Der Spanier Youssef Taoussi gewinnt das Saucony Invitational Hillesheim in 14:00,91 Minuten. Lokalmatador Samuel Fitwi von der LG Vulkaneifel belegt in 14:17,73 Minuten den vierten Platz.

(teu) Es braute sich etwas zusammen am Montagabend in der Vulkaneifel. Es sollte das schnellste 5000-Meter-Rennen werden, das die Region je erlebt hat. Fast hätte es trotz widrigster Bedingungen sogar noch geklappt, Harald Norpoth, den Olympia-Zweiten von 1964, ein halbes Jahrhundert nach seinen 13:53,6 Minuten beim Trierer Pfingstsportfest 1971 zu entthronen. Aber ein Unwetter verhagelte dem knappen Dutzend Spitzenlangstrecklern um Lokalmatador Samuel Fitwi den Traum von Zeiten um 13:30 Minuten oder gar in der Nähe der 13:13,50 Minuten, die das Ticket nach Tokio, wo nach 1964 dieses Jahr zum zweiten Mal Olympische Spiele stattfinden sollen, sichern würde.

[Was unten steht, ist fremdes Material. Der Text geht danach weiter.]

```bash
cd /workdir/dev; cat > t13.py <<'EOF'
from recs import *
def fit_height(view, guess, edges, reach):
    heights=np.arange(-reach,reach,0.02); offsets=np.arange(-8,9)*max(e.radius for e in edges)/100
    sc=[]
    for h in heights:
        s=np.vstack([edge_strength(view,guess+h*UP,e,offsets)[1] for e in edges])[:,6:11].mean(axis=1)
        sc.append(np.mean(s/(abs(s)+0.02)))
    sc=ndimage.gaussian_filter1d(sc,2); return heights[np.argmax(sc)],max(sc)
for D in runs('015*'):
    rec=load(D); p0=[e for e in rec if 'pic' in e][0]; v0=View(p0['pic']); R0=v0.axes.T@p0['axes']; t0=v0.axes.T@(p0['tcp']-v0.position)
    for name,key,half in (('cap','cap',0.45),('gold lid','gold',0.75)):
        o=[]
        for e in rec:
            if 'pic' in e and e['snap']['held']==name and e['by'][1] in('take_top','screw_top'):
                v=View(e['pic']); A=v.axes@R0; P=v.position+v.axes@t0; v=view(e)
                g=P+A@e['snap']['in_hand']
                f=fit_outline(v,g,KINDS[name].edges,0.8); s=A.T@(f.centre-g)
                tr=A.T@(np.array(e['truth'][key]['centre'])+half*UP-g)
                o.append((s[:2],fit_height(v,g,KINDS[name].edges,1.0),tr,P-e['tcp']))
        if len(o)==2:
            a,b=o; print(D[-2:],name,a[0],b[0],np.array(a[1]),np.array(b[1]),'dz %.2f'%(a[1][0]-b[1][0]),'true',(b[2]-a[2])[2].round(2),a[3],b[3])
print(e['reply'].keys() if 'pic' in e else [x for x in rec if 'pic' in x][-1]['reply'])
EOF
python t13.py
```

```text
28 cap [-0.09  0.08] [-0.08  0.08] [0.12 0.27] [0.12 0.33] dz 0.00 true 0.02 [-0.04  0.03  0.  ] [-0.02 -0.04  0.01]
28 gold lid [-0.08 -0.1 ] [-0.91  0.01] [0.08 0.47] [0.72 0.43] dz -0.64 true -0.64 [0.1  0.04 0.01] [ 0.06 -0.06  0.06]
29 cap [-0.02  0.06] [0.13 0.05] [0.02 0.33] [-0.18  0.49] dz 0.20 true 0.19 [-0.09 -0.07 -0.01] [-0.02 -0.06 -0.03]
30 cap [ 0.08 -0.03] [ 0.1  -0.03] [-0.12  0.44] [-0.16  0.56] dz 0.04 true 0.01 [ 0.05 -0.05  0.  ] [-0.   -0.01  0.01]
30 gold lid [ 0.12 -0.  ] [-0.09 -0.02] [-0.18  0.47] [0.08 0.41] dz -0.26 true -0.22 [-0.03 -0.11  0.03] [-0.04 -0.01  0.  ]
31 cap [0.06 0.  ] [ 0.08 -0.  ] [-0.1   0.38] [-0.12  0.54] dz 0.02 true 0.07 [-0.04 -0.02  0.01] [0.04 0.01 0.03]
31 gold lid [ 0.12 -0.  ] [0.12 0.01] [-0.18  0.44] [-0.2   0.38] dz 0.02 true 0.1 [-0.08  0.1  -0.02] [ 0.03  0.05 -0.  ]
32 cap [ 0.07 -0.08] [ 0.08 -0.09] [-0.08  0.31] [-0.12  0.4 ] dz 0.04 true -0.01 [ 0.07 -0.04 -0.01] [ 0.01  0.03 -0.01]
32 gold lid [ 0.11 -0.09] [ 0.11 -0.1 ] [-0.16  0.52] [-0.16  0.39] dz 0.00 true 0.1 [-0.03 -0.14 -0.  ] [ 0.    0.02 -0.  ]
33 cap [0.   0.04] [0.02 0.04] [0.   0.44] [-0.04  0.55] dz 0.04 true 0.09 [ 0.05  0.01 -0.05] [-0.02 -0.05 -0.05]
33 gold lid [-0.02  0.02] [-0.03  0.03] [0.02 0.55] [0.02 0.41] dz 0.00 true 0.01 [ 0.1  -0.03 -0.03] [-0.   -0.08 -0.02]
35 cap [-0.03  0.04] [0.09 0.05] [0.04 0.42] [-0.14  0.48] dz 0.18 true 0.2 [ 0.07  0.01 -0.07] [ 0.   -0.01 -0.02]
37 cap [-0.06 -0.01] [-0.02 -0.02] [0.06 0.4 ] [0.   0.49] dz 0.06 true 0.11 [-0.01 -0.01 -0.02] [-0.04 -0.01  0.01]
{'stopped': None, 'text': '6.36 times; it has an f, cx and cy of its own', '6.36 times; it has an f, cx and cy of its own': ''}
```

„Die Enttäuschung ist immer noch da“, sagt Samuel Fitwi am Morgen nach dem Unwetter-Rennen. In 14:17,73 Minuten belegte der 25-Jährige von der LG Vulkaneifel beim Saucony Invitational Hillesheim den vierten Platz hinter dem  Spanier Youssef Taoussi, der in 14:00,91 Minuten siegte, sowie dem Isländer Hlynur Andrésson (14:10,47) und Yorben Ruiter aus den Niederlanden (14:11,12).

Die Zeiten, Schall und Rauch angesichts von Regen, Hagel und stürmischen Wind. 13:35,56 Minuten lief Fitwi im vergangenen Jahr. Ausgelegt war das Tempo auf 13:25 Minuten. Im Westen drohte bereits dunkel die Unwetterfront, aber auch wenn der Wind bereits auffrischte, liefen die ersten fünf Runden nach Plan. In 2:41 Minuten führte Fitwis LGV-Kollege Jakob Gieße das Feld über die ersten 1000 Meter. Felix Wammetsberger spulte das Tempo weiter wie ein Uhrwerk ab. „Ich habe mich auf den ersten zwei Kilometern gut gefühlt. Wir sind perfekt mit 5:22 Minuten durch. Dann kam noch eine 64er-Runde“, erzählt Fitwi. Dann brachen Wind und Hagel über den Läufern zusammen. Die Temperatur stürzte auf wenige Grad über den Gefrierpunkt. Das Tempo auf knapp drei Minuten pro Kilometer.

Nachdem der Belgier Thomas Vanoppen nach 3000 Metern (8:22 Minuten) seinen Tempomacher-Job beendete, lief Fitwi allein gegen den Wind. Zunächst überholte Taoussi, kurz vor Schluss auch  Andrésson und Ruiter. „Wenn es ein Training gewesen wäre, hätte ich aufgehört“, sagt Fitwi. Aber in seinem Heimrennen war Aufgeben  keine Option. „Ich bin froh, dass so viele Jungs durchgelaufen sind“, lobt seine Mitläufer. Auch wenn die Zeiten nicht das waren, was man sich erhoffte. „Das macht hart“, meinte  Andrésson zu den Bedingungen.

Ähnlich sieht es auch Fitwis Trainer Yannik Duppich. „Man sieht keine guten Zeiten, aber es war ein Rennen, das alle weiterbringen kann. Solche Rennen machen einen stärker“, sagt der 30-Jährige, der auch Athlet auch Erfahrungen in den USA gesammelt hat. Trotz des Wetters, die Rückmeldungen seien positiv gewesen, sagt der Vorsitzende der LG Vulkaneifel, dessen Mitgliedsverein VfL Hillesheim örtlicher Ausrichter des 5000-Meter-Rennens war. Ob es zukünftig, dann ohne Corona und mit Zuschauern, ein hochklassiges Leichtathletik-Sportfest in der Eifel geben werde? „Durchaus möglich“, sagt Duppich.